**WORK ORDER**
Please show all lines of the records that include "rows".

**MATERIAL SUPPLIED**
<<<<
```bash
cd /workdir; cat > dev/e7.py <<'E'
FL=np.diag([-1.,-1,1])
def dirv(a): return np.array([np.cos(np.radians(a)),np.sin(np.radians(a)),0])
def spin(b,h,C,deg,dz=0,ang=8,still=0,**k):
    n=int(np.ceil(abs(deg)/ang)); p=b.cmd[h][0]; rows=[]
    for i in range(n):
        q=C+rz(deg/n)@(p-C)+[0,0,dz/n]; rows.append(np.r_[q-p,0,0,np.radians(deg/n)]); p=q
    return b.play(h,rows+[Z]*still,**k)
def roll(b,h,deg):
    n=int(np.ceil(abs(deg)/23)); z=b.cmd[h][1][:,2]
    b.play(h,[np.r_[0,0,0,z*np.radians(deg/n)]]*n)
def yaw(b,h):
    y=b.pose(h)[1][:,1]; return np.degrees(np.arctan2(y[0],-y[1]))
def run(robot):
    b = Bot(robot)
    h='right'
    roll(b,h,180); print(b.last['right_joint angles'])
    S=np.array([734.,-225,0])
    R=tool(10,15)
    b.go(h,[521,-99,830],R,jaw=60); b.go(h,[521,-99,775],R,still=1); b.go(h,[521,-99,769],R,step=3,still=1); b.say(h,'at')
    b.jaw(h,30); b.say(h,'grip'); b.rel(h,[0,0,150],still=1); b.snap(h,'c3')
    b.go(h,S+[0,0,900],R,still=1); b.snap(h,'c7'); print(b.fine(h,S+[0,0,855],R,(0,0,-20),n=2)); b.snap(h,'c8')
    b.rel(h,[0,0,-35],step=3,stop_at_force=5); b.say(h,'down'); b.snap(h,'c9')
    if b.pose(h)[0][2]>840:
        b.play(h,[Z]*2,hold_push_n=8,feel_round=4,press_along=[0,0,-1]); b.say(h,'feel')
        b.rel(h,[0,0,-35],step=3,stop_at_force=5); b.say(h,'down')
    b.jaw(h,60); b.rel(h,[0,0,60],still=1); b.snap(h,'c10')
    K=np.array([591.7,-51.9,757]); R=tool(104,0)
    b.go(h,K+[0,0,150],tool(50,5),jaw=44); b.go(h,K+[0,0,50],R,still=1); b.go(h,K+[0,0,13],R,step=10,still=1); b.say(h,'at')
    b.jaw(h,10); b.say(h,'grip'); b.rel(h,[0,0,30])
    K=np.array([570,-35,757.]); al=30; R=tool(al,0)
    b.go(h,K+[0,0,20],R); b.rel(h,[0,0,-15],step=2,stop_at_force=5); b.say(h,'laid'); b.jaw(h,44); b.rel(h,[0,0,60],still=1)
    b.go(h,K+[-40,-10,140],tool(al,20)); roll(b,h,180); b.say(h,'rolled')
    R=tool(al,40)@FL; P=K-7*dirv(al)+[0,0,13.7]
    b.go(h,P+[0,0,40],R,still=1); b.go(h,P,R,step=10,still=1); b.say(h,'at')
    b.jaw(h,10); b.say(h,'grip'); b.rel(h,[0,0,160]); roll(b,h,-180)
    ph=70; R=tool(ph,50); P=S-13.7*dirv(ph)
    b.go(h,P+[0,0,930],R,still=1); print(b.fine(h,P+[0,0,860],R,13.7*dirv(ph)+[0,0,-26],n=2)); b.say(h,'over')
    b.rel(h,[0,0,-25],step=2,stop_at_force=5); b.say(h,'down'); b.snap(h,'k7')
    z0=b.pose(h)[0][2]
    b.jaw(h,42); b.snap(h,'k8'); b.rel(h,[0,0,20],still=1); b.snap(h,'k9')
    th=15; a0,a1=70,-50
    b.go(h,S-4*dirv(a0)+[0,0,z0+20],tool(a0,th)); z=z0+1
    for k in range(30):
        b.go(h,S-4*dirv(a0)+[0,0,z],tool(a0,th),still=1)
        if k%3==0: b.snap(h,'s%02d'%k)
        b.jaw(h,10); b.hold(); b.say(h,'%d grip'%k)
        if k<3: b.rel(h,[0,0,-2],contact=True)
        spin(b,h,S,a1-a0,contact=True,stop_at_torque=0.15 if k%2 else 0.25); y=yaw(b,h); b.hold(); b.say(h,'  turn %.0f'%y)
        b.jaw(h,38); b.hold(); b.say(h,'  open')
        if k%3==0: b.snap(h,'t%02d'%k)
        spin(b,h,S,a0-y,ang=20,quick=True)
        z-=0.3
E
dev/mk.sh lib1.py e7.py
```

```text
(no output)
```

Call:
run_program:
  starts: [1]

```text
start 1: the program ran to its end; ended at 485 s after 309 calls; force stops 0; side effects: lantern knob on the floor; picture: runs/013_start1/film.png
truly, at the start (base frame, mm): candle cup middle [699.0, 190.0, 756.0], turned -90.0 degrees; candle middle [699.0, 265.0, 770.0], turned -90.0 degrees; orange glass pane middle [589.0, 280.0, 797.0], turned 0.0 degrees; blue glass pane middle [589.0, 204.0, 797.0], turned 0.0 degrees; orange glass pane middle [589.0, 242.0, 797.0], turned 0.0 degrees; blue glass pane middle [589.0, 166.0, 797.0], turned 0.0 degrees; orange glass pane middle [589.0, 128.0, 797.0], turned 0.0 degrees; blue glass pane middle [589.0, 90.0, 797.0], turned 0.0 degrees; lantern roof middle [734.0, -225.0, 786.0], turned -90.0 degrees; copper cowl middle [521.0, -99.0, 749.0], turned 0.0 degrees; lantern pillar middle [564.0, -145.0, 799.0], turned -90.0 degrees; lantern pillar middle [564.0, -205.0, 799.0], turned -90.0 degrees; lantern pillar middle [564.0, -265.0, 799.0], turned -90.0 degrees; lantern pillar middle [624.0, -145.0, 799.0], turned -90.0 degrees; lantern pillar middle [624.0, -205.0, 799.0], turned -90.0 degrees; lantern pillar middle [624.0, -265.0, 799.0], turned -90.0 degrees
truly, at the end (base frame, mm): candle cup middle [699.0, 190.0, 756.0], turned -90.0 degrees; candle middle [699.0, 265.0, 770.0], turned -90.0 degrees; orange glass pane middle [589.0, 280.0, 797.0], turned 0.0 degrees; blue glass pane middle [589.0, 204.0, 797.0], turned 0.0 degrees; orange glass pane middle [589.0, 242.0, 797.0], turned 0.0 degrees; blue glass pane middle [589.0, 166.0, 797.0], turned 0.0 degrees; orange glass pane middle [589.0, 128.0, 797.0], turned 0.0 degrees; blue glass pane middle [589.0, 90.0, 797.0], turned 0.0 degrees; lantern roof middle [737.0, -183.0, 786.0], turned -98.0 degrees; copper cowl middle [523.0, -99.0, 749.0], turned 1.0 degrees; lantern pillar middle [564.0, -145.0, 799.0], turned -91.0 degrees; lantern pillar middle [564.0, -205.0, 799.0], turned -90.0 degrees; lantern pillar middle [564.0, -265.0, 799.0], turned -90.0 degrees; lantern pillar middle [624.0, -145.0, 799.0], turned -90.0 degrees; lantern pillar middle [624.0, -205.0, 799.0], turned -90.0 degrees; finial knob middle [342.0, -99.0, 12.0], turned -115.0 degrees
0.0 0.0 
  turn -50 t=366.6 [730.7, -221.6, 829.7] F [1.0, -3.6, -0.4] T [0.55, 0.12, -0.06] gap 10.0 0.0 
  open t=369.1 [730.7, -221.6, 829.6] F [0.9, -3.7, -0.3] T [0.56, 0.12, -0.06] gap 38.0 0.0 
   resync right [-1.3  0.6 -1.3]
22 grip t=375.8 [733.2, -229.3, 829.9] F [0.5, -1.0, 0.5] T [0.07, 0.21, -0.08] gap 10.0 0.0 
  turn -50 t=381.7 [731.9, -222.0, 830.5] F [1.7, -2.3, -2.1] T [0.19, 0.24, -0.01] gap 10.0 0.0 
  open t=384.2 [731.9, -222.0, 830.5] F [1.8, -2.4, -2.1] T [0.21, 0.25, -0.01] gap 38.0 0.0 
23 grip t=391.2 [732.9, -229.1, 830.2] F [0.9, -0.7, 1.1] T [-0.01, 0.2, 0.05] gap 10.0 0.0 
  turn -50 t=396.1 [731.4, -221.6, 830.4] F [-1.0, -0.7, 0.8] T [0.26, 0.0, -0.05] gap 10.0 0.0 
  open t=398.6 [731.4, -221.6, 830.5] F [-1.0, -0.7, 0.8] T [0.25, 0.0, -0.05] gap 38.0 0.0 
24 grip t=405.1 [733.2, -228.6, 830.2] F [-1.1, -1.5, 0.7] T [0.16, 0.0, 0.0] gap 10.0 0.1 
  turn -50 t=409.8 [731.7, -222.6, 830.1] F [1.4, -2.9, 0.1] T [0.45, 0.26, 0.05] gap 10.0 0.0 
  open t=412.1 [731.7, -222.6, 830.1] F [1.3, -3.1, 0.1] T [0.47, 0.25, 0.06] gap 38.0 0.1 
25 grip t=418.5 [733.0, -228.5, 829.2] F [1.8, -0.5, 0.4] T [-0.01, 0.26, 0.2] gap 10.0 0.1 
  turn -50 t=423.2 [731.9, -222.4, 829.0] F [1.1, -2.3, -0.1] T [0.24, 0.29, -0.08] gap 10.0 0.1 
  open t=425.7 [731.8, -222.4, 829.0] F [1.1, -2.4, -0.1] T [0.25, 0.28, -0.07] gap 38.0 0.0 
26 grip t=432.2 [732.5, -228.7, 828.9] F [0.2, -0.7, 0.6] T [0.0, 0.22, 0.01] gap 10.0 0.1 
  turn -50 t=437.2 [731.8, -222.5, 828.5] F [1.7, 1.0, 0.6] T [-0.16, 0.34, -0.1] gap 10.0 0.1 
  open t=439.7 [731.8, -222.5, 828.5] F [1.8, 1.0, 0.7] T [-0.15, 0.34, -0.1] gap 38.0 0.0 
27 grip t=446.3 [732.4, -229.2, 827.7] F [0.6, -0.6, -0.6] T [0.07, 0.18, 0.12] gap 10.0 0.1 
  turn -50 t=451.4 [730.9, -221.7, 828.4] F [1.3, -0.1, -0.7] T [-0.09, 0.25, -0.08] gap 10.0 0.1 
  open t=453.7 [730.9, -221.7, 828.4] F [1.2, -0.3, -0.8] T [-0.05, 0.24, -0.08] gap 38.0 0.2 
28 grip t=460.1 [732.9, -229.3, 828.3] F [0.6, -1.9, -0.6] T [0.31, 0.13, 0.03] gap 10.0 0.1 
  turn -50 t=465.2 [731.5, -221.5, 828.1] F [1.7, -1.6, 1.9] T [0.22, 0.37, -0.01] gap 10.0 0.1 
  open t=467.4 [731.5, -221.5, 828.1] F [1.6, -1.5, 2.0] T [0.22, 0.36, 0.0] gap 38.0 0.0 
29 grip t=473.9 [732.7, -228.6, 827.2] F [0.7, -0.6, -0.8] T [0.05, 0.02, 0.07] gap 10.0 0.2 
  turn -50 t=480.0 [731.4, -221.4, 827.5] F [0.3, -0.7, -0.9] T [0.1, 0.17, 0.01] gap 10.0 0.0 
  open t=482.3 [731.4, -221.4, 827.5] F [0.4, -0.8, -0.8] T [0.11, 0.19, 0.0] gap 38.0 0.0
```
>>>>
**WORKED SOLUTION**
    n=int(np.ceil(abs(deg)/ang)); p=b.cmd[h][0]; rows=[]
        q=C+rz(deg/n)@(p-C)+[0,0,dz/n]; rows.append(np.r_[q-p,0,0,np.radians(deg/n)]); p=q
    return b.play(h,rows+[Z]*still,**k)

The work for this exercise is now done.